È il paradosso che nessuna sentenza risolve e che il legislatore non può continuare a ignorare: il sistema è strutturalmente abusivo, ma è anche strutturalmente necessario al funzionamento quotidiano delle scuole. Smontarlo senza rimpiazzarlo con qualcosa di funzionante significherebbe bloccare le supplenze. Il punto non è solo giuridico: è politico e organizzativo, e riguarda decine di migliaia di persone che da anni reggono le scuole statali italiane su contratti che la Corte di Lussemburgo ha appena dichiarato illegali.
Cosa deve fare l'Italia
La sentenza è definitiva.
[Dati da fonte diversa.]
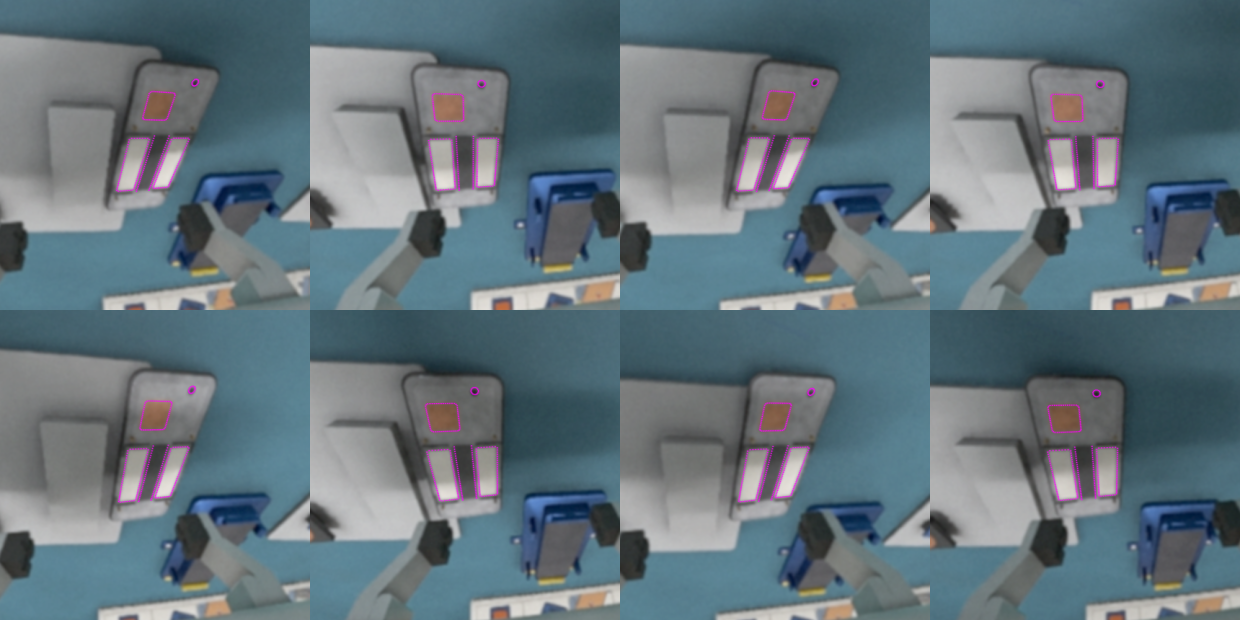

Il Governo aveva già anticipato in giudizio di star lavorando a "emendamenti" e a un "nuovo sistema di classificazione professionale" del personale ATA. La Corte ha preso atto di questi propositi e li ha ignorati: l'inadempimento si valuta alla data di scadenza del parere motivato, il 19 giugno 2023, non alle promesse future.
Ora tocca al legislatore. Le strade sono due, o una combinazione di entrambe: introdurre limiti certi di durata e numero di rinnovi per i contratti ATA a termine; oppure organizzare concorsi secondo calendari predefiniti e vincolanti, con cadenza regolare. Senza queste misure, ogni anno scolastico che passa aggrava l'esposizione dell'Italia a nuove procedure di infrazione — e aggrava la condizione di decine di migliaia di lavoratori intrappolati in un limbo giuridico che la Corte di Lussemburgo ha oggi certificato come illegale.